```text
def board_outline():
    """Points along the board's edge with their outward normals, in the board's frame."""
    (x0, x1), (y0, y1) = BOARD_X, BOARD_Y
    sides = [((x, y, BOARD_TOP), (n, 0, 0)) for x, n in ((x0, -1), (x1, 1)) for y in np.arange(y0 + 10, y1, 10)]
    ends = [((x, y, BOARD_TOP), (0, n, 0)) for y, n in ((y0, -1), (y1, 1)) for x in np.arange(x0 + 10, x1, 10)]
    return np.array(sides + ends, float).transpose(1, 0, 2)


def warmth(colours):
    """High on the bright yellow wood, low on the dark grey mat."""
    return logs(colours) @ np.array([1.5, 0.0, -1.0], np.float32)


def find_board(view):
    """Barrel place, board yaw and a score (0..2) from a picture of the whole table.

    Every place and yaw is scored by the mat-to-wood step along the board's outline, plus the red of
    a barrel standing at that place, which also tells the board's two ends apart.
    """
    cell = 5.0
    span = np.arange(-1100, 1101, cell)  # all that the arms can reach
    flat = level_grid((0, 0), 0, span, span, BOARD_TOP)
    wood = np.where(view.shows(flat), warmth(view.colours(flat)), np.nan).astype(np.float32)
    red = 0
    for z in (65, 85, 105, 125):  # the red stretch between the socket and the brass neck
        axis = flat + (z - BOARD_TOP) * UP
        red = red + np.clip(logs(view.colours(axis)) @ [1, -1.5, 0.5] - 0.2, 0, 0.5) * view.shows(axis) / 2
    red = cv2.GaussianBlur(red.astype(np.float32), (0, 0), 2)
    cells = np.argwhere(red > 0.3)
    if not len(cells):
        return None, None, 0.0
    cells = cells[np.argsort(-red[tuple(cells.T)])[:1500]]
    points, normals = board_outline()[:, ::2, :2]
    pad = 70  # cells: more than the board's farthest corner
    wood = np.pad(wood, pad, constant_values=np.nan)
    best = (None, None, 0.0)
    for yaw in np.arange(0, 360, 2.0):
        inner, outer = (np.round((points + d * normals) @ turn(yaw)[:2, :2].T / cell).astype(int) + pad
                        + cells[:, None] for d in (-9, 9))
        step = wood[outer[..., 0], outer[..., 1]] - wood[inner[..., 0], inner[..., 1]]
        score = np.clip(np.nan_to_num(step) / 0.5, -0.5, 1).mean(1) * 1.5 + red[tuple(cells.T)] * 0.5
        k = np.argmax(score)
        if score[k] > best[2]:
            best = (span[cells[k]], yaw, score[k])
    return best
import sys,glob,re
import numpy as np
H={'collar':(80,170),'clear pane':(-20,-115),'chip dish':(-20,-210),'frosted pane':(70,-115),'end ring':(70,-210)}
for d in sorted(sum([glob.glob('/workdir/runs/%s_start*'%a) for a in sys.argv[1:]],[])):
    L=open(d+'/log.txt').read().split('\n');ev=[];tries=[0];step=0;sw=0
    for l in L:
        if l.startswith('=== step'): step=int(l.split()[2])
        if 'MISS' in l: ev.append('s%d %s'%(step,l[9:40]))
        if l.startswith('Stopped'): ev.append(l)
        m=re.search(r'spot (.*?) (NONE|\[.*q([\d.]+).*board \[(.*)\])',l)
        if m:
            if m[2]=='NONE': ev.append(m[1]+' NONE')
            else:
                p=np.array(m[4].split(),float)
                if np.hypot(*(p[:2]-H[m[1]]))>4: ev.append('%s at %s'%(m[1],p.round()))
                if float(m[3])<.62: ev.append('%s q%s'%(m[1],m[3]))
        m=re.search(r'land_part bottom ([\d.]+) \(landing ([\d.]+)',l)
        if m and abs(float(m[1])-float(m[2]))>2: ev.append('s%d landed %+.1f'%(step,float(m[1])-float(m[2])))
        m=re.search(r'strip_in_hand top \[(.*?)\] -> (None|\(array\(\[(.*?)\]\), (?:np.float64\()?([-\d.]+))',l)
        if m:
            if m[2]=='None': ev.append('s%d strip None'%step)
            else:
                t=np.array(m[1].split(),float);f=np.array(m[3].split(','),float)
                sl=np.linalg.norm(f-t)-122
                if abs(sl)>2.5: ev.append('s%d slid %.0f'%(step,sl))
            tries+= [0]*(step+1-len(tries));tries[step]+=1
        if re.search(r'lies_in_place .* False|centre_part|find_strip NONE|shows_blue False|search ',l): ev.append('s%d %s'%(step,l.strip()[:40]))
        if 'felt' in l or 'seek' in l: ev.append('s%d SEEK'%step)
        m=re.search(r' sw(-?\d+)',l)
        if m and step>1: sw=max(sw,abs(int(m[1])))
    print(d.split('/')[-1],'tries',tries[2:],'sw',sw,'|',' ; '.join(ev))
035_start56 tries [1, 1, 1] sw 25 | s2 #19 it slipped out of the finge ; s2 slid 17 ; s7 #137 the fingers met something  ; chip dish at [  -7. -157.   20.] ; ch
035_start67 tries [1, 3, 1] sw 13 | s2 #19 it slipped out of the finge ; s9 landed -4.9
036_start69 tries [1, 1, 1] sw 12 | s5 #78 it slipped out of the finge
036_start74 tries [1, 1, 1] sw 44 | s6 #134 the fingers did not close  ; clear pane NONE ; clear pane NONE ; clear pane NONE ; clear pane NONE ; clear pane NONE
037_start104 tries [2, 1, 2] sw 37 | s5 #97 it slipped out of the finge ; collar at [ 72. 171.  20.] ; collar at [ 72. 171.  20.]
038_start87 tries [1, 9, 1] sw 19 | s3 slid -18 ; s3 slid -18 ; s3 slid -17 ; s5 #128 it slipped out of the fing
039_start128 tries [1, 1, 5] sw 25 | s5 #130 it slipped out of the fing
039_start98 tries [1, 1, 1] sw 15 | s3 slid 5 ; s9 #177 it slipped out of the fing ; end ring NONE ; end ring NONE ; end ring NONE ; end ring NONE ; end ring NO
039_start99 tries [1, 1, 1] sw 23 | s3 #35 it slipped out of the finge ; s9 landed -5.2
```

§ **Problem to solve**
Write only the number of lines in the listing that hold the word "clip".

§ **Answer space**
2